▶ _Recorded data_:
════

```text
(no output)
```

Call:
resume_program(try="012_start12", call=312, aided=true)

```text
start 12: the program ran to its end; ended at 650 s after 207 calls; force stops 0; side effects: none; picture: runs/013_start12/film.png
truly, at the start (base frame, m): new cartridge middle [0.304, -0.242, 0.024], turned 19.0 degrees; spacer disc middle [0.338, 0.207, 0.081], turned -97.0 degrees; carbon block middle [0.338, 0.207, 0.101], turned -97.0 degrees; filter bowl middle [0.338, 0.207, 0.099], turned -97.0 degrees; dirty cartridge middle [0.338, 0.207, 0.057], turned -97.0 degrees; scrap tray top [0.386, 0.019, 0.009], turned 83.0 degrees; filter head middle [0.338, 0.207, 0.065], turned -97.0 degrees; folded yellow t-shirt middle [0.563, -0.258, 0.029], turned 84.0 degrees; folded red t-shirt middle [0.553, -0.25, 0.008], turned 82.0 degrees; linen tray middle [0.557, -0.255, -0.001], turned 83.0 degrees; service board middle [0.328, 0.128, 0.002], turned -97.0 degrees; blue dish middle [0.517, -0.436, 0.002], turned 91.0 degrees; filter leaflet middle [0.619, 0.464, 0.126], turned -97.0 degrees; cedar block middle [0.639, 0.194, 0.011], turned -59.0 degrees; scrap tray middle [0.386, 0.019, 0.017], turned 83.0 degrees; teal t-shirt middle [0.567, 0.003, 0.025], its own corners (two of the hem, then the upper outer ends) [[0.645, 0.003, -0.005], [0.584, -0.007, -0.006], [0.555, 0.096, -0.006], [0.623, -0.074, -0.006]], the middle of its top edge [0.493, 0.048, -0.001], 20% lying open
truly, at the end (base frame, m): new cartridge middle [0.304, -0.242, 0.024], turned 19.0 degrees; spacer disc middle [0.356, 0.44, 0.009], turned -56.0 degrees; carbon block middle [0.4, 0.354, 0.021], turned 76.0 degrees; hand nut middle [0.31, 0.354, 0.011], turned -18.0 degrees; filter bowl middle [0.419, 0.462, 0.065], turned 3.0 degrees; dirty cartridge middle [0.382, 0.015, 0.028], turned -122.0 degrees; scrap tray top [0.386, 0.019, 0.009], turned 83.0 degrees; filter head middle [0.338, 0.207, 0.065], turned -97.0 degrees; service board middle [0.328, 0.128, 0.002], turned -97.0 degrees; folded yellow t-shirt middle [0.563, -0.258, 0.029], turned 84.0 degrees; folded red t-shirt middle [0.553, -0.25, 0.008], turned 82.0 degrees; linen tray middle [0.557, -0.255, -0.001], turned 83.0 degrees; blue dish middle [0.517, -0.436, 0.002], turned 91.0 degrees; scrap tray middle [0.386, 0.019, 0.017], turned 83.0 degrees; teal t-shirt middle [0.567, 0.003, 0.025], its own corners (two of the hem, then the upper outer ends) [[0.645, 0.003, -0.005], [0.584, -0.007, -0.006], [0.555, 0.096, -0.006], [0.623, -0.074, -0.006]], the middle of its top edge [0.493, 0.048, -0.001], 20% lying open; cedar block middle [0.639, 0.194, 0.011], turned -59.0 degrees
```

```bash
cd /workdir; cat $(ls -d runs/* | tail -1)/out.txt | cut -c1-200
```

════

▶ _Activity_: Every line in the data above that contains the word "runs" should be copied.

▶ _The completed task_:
start 12: the program ran to its end; ended at 650 s after 207 calls; force stops 0; side effects: none; picture: runs/013_start12/film.png
cd /workdir; cat $(ls -d runs/* | tail -1)/out.txt | cut -c1-200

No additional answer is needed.